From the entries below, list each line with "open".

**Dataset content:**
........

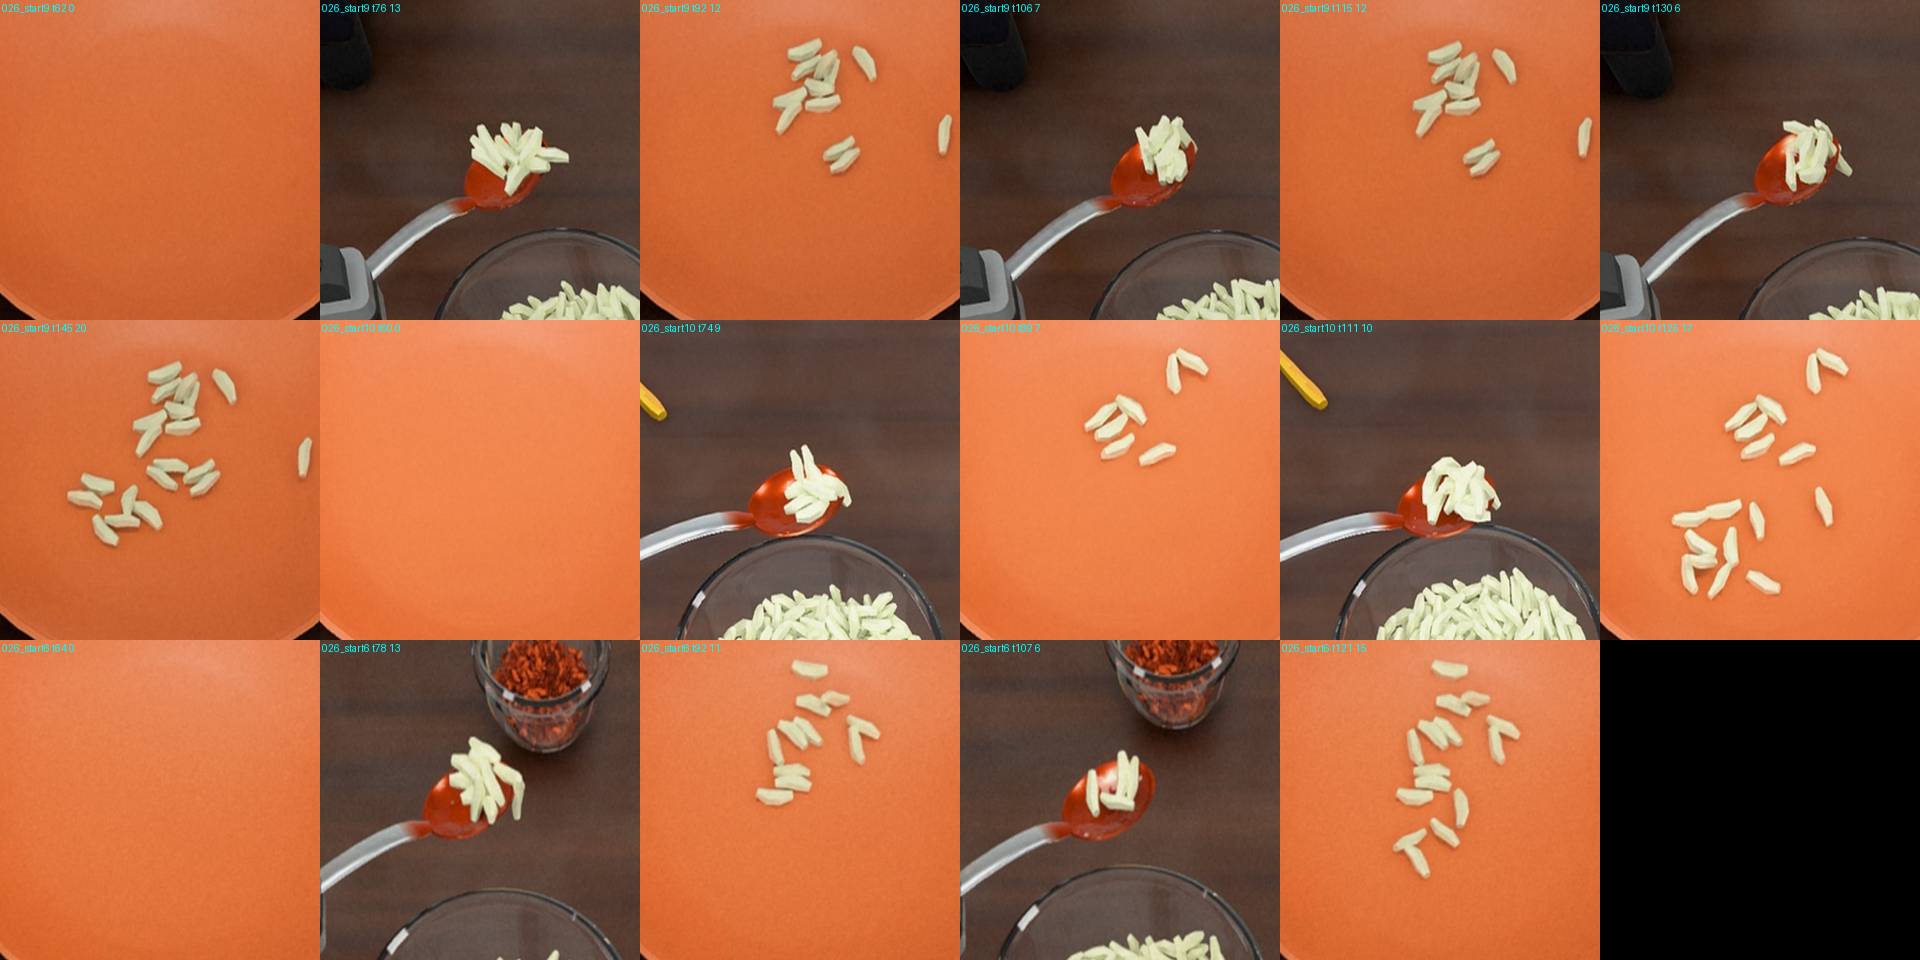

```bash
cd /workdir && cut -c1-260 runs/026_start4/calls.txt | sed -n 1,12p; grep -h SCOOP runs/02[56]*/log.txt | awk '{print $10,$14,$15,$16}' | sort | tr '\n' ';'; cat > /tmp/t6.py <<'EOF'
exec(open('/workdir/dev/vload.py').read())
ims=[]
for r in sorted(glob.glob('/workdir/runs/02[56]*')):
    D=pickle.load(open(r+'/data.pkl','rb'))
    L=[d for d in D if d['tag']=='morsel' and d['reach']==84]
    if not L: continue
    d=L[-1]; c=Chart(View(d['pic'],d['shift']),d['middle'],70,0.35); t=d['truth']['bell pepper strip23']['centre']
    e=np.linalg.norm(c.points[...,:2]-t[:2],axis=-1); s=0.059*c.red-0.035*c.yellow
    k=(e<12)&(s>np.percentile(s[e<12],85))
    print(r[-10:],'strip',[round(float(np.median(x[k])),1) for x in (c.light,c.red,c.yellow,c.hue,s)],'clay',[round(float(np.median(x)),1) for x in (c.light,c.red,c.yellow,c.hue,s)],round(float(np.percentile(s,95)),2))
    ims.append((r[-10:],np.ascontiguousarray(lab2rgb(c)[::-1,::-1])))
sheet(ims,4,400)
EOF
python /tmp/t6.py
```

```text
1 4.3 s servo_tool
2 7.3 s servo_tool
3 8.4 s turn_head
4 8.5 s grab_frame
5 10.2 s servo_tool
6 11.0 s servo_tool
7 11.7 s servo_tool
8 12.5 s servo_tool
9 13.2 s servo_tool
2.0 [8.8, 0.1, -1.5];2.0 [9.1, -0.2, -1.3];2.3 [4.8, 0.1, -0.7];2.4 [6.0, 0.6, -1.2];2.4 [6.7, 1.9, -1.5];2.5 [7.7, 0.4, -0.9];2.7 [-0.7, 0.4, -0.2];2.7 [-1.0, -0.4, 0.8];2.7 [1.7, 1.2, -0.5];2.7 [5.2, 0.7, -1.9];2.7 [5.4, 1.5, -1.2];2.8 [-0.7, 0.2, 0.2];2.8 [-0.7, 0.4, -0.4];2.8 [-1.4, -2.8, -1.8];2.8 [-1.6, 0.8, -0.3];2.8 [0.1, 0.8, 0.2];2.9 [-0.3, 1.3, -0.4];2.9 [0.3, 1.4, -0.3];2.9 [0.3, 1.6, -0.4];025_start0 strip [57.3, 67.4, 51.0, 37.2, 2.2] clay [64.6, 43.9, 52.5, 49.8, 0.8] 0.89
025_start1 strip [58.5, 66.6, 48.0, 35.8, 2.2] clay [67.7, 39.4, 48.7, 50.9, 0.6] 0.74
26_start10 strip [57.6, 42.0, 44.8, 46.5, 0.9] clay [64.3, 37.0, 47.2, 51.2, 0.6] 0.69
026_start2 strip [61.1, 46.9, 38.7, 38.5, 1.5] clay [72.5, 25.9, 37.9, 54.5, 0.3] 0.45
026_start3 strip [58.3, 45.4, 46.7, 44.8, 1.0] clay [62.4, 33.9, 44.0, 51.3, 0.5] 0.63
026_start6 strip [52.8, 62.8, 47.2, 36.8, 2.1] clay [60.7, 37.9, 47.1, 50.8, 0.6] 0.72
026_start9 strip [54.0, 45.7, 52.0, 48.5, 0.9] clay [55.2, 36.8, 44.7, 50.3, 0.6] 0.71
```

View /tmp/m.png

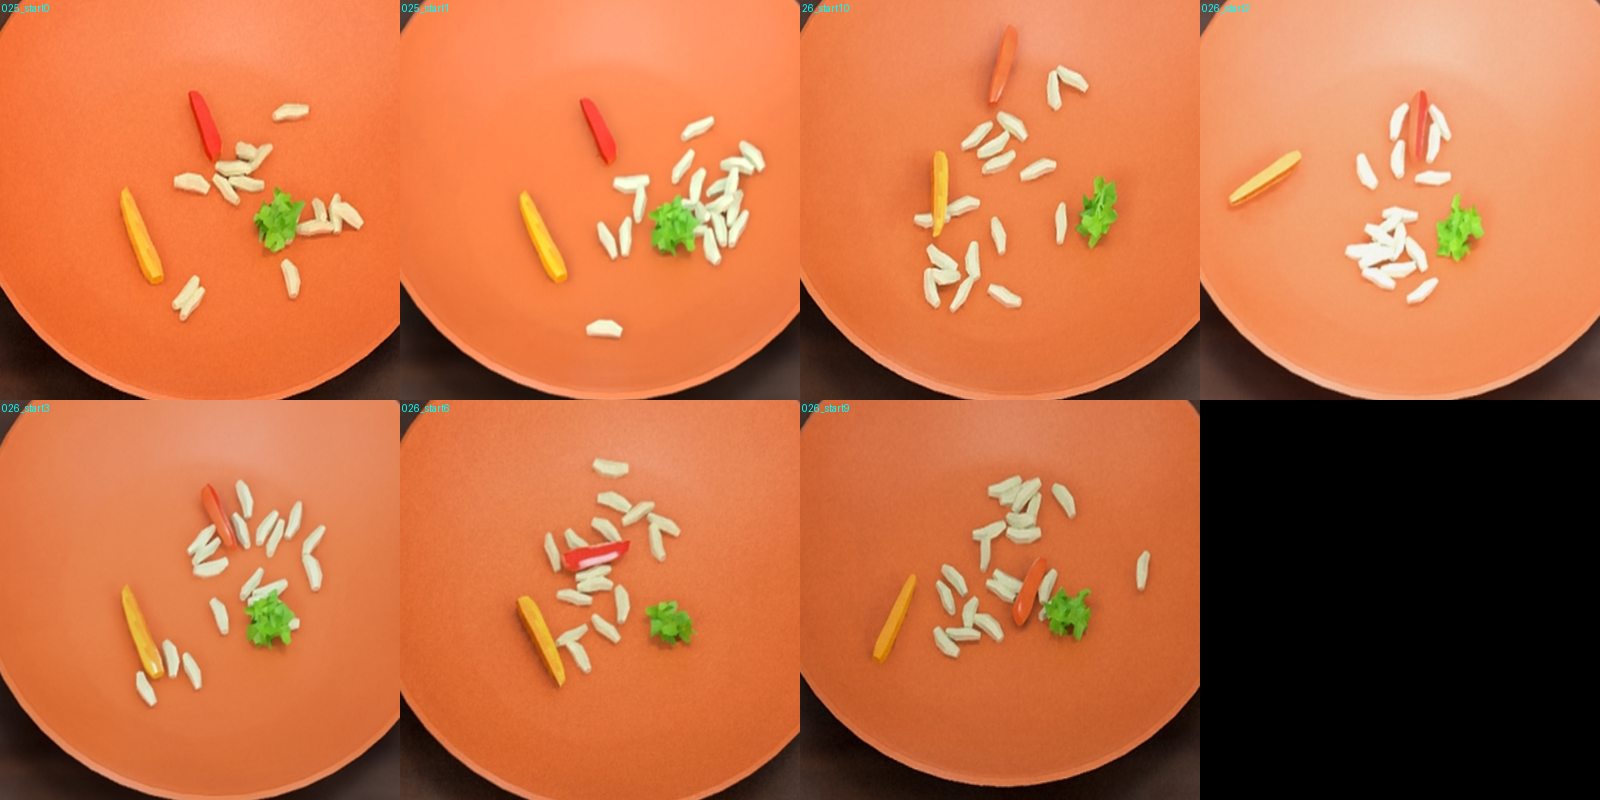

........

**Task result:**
exec(open('/workdir/dev/vload.py').read())
    D=pickle.load(open(r+'/data.pkl','rb'))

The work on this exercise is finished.